Sieranevada
Wat moeten en kunnen we geloven
Meester van de mise-en-scène Cristi Puiu toont in Sieranevada, te zien op het IFFR, een familiebijeenkomst waar iedereen kiest wat hij gelooft — ook als men weet dat het niet waar is. We kijken mee door de nieuwsgierige ogen van de overleden vader.
Het zijn eigenlijk twee films. In de eerste zien we, uitgesponnen maar meeslepend, mensen bijeenkomen vanwege het overlijden van de vader van wat de hoofdpersoon lijkt te zijn — al krijgen de vele personages allemaal aandacht. De maaltijd moet wachten op een vertraagde priester, terwijl iedereen, in een geweldige mise-en-scène, hongerig heen en weer loopt door het bescheiden appartement van de verse weduwe, de kamers verbonden door een centraal halletje. Het acteren is volstrekt geloofwaardig en naturalistisch, zoals we kennen van regisseur Cristi Puiu (The Death of Mr. Lazarescu, 2005; Aurora, 2010) en de Nieuwe Roemeense Cinema.
Er komen thema’s bovendrijven. Wantrouwen is er één: dat geldt elkaar en het geldt de politiek, toen en nu, met een neef die bevangen is door samenzweringstheorieën (9/11, Charlie Hebdo). Een wantrouwen dat des te triester is, omdat het iedereen zo vertrouwd lijkt. Net als de continue wederzijdse ergernissen, zo ingesleten dat de aanwezigen er soms zelf door in de lach schieten — bij vlagen is Sieranevada ook echt grappig. Het geheel vormt ondertussen regelmatig een spiegel voor Roemenië en Europa, met name in de sterke gesprekken over wat we moeten en kunnen geloven van wat officiële media en regeringen beweren; en waarvoor we, ook binnen families, kiezen te geloven of waarvan we doen alsof dat zo is, ook al weet iedereen dat wij ook wel weten dat het een leugen is.

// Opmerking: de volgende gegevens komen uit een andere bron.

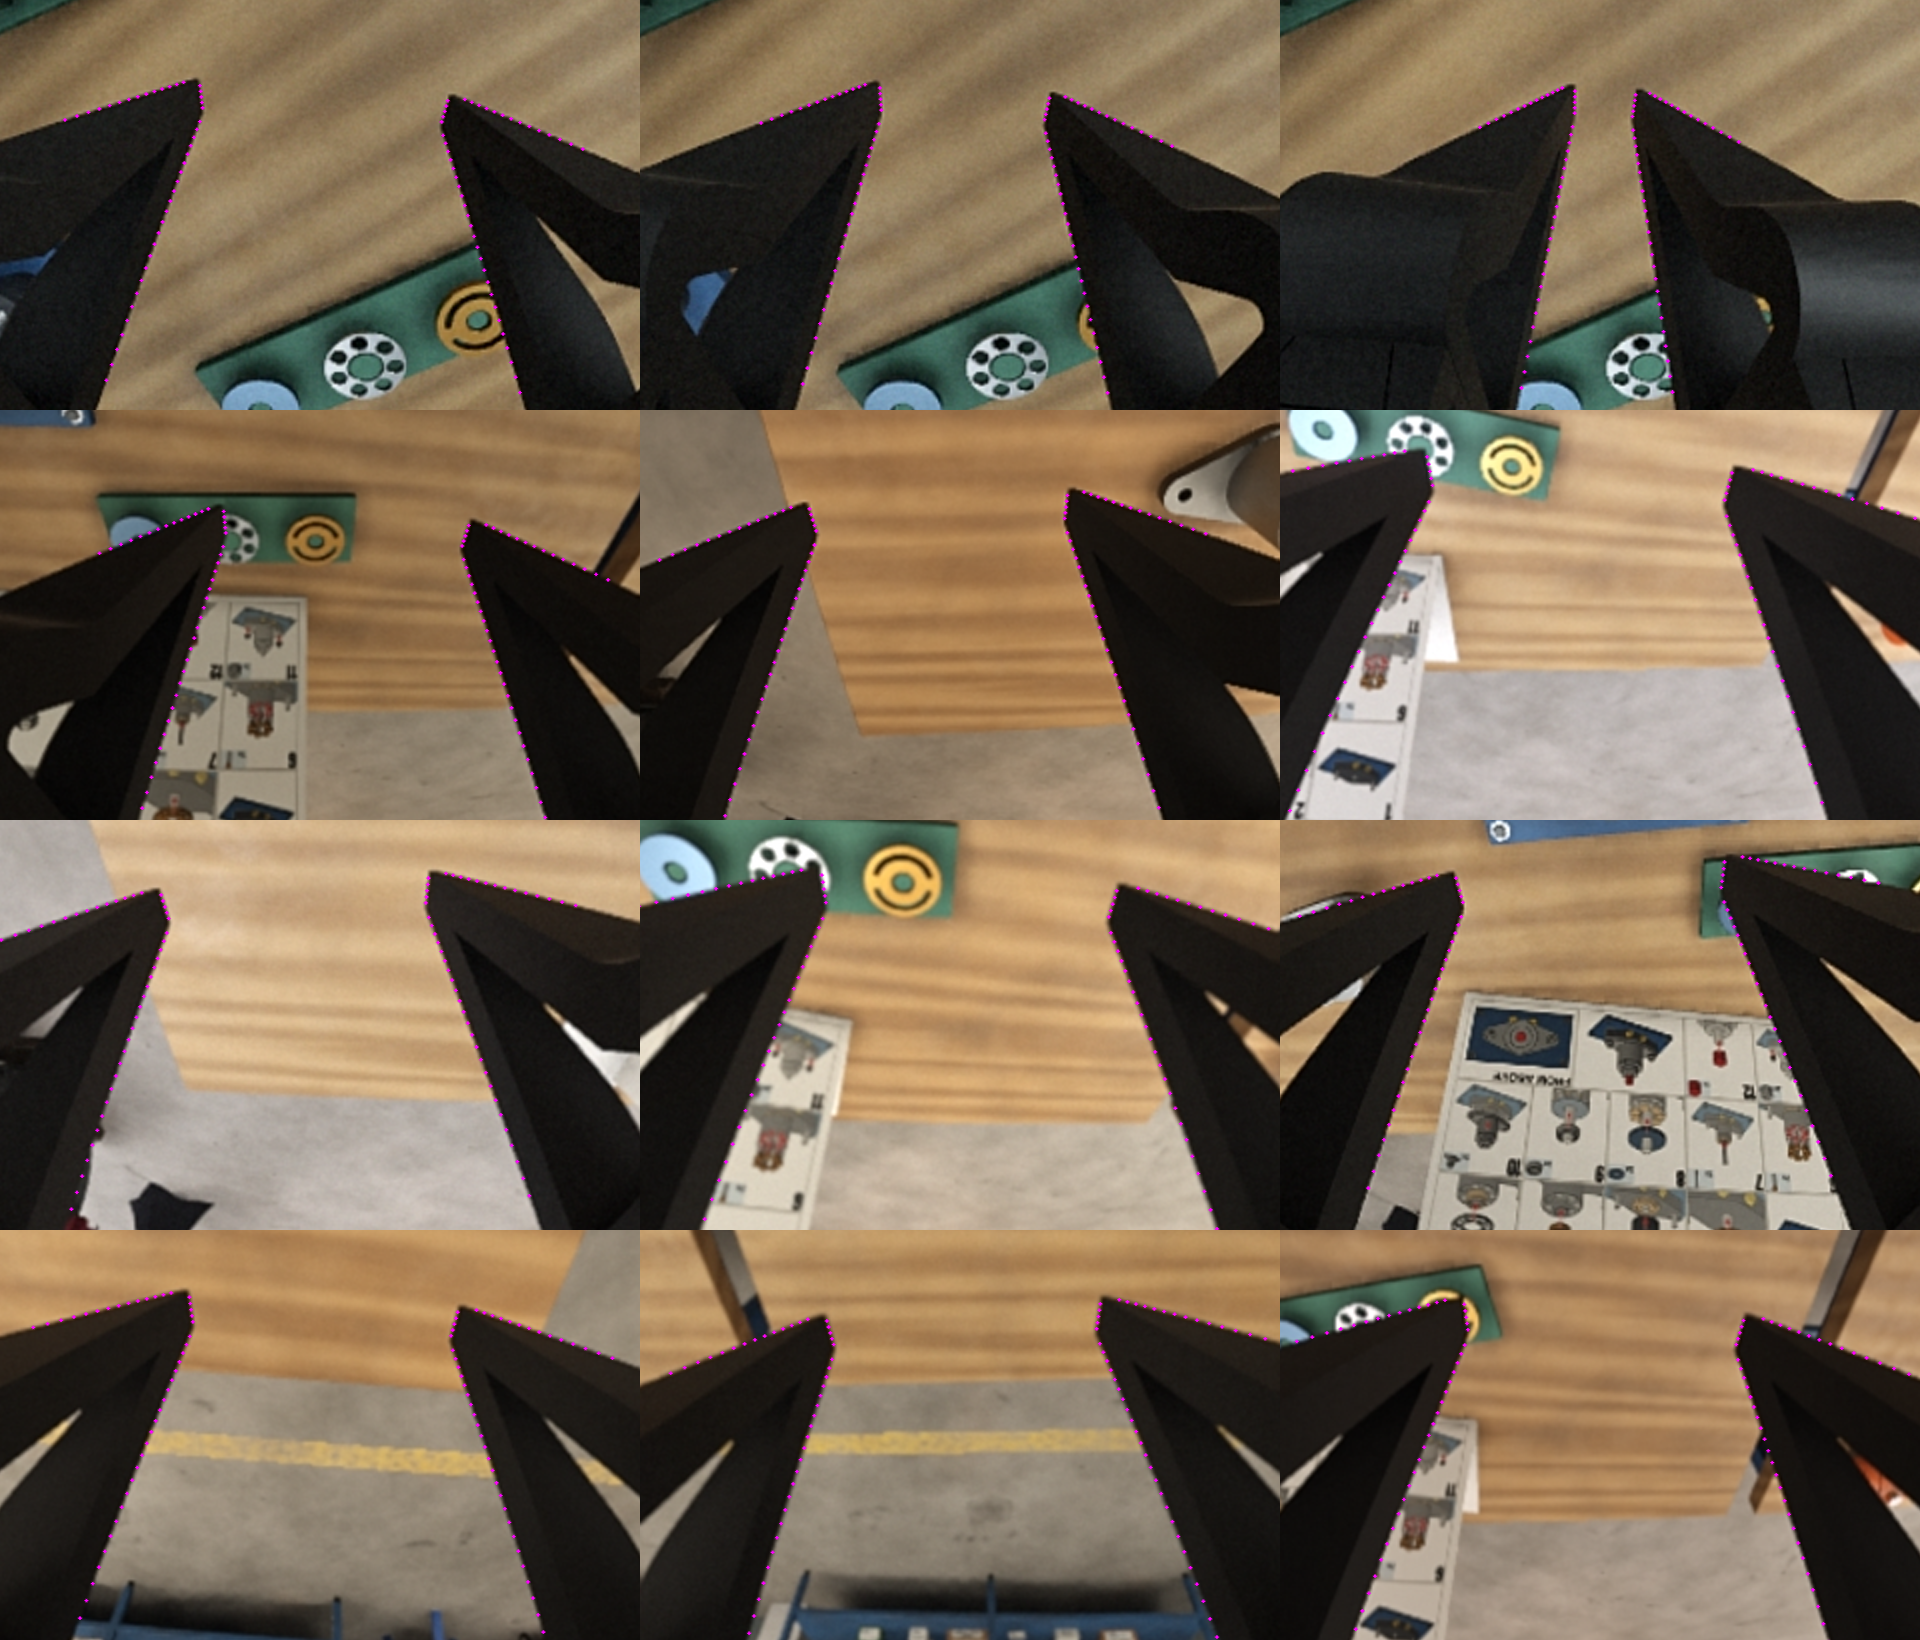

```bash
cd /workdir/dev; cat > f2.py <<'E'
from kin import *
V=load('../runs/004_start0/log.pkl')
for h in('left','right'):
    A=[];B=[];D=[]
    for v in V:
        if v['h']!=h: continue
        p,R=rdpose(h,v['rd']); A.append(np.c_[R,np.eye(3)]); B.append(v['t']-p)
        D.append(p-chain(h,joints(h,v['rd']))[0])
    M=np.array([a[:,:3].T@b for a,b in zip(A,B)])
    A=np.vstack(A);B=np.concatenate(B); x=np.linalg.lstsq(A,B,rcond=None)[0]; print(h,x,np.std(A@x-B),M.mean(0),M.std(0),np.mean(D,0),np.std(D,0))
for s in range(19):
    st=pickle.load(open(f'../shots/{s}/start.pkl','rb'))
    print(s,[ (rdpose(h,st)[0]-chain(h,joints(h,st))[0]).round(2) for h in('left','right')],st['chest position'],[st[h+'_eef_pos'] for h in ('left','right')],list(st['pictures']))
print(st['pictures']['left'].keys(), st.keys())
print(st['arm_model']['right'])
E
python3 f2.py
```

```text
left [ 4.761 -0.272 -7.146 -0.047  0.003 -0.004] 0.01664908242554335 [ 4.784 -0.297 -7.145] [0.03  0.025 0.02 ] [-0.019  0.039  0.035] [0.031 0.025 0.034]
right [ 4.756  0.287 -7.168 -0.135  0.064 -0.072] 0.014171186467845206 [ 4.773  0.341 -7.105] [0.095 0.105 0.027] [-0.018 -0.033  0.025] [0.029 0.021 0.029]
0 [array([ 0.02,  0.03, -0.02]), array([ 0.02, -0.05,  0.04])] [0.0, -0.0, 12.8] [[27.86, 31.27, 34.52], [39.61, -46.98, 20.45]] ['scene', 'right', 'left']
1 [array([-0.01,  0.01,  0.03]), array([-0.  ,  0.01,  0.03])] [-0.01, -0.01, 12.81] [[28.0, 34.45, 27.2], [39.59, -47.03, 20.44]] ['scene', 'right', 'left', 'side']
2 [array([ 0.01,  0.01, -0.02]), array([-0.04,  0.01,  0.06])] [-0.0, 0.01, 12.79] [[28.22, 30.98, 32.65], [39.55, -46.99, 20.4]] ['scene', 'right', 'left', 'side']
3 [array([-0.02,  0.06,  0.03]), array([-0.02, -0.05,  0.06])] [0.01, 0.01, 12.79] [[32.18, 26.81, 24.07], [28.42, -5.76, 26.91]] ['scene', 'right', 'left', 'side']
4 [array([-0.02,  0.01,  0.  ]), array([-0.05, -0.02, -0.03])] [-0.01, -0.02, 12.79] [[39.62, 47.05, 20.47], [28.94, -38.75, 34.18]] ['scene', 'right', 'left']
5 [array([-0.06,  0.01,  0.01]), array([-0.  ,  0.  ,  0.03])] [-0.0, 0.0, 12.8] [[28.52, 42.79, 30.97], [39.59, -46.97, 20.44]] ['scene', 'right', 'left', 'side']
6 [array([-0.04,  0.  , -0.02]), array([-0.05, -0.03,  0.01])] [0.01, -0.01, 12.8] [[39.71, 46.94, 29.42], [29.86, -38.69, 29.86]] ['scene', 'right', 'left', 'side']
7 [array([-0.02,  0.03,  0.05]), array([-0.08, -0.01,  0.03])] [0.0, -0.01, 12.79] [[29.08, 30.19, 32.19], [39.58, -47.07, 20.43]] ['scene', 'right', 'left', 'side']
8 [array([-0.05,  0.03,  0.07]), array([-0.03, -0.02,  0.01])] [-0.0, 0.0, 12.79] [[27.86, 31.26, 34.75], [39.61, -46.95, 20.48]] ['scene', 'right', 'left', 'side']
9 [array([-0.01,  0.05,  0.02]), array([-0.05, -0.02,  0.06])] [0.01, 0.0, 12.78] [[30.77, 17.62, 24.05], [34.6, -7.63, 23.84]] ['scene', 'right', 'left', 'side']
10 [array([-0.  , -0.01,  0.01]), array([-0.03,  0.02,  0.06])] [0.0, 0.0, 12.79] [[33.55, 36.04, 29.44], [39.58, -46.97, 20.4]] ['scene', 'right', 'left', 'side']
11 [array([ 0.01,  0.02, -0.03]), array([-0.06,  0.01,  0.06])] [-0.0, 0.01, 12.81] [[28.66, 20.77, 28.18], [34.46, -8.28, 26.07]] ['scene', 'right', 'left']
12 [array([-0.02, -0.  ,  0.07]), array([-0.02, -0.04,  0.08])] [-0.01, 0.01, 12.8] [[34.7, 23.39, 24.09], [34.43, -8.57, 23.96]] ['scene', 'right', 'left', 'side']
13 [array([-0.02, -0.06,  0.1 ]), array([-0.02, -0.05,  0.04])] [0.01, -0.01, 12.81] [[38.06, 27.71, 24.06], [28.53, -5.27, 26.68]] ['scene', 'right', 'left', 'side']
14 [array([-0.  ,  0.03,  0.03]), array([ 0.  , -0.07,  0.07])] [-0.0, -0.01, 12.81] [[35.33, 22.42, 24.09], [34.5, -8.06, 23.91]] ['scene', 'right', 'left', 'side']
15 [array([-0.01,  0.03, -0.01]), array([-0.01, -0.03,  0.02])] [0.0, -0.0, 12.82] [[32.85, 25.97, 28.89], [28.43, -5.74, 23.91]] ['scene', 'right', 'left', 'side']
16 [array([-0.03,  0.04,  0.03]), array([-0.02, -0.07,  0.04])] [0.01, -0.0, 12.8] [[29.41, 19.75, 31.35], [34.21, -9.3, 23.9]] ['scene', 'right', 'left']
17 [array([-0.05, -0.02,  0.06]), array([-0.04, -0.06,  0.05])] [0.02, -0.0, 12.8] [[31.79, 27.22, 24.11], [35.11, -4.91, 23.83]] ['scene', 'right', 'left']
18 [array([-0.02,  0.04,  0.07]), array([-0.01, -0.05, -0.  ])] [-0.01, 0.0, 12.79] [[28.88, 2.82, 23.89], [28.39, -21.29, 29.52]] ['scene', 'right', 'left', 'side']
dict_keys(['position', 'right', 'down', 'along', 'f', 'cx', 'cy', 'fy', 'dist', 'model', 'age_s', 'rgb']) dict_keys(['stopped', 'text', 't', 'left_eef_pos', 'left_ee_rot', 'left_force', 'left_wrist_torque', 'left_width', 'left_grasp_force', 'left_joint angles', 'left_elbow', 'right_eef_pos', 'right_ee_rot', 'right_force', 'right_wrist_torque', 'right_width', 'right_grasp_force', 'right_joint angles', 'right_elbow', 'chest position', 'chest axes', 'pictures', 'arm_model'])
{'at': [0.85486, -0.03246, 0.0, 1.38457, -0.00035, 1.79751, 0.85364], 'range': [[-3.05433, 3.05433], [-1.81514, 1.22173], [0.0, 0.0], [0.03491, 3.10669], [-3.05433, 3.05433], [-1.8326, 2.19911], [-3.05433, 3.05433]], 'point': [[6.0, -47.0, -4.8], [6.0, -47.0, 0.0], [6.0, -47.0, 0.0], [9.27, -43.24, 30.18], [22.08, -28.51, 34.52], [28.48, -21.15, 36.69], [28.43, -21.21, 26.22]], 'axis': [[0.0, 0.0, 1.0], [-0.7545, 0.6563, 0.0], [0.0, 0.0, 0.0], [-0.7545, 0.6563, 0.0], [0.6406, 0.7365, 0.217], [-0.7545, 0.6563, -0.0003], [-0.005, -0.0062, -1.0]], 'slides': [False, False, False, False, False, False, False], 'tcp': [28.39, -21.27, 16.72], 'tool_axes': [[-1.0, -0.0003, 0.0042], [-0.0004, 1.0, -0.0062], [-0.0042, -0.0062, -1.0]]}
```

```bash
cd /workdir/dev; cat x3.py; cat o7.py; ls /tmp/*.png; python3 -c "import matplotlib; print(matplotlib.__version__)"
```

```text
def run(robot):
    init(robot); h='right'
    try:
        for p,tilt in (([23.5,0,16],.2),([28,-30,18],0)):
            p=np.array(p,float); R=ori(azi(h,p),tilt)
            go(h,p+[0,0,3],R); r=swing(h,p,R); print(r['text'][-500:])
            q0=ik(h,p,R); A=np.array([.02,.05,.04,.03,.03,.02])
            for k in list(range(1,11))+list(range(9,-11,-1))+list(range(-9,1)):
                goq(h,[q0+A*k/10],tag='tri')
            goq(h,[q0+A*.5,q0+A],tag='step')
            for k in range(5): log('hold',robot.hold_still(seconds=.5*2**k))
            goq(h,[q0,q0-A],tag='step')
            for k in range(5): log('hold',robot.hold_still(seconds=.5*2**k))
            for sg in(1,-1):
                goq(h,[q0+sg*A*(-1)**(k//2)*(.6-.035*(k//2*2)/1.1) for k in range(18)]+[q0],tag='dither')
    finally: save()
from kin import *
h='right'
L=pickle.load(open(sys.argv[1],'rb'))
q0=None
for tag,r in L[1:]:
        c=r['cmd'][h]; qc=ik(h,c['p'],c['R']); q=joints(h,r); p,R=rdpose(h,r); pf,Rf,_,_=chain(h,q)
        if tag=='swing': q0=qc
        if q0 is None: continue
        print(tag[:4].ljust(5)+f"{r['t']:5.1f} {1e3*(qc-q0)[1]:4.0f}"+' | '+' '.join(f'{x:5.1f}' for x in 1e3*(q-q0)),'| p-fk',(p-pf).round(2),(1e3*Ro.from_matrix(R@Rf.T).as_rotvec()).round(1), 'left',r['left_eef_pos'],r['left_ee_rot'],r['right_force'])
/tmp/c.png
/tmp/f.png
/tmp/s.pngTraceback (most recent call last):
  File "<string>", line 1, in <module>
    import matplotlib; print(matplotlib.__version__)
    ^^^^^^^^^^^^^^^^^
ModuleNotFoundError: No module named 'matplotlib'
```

Dat is film één. Film twee ligt daarbovenop. Want de camera in Sieranevada is overduidelijk iemand. Zo wordt de openingsscène, waarin de hoofdpersoon met zijn auto een straat blokkeert, gefilmd vanachter een geparkeerde auto, waarvan het dak het onderste deel van het scherm inneemt. Zo kadreer je niet. Maar zo sta je wel, als onopgemerkte toeschouwer. En zo staat de camera ook in het appartement — niet schuddend, niet glurend vanuit een verborgen positie, maar midden in de kamers, vanaf een vast punt nieuwsgierig meedraaiend met personages. En: soms net om het hoekje, zodat iemand die spreekt net buiten beeld valt. Zo kadreer je niet. Maar zo sta je wel.
En die iemand kan alleen de overleden vader zijn. En dus gaat de film opeens ook over hem: wat ziet hij, wat hoort hij? Bijvoorbeeld: dat ondanks de rituele bijeenkomst voor zijn nagedachtenis niemand het echt over hem heeft. En: waarop richt hij zijn aandacht? Dat we vooral de ene zoon volgen, is de keuze van de vader — want die is de camera. In hem is hij kennelijk het meest geïnteresseerd. Wat de prachtige, meerduidige monoloog van de zoon over de vader, onwetend dat die onzichtbaar aanwezig is, des te ontroerender maakt.
PS: De titel slaat nergens op en is door Puiu expres verkeerd gespeld om internationaal onvertaalbaar en dus onveranderbaar te zijn.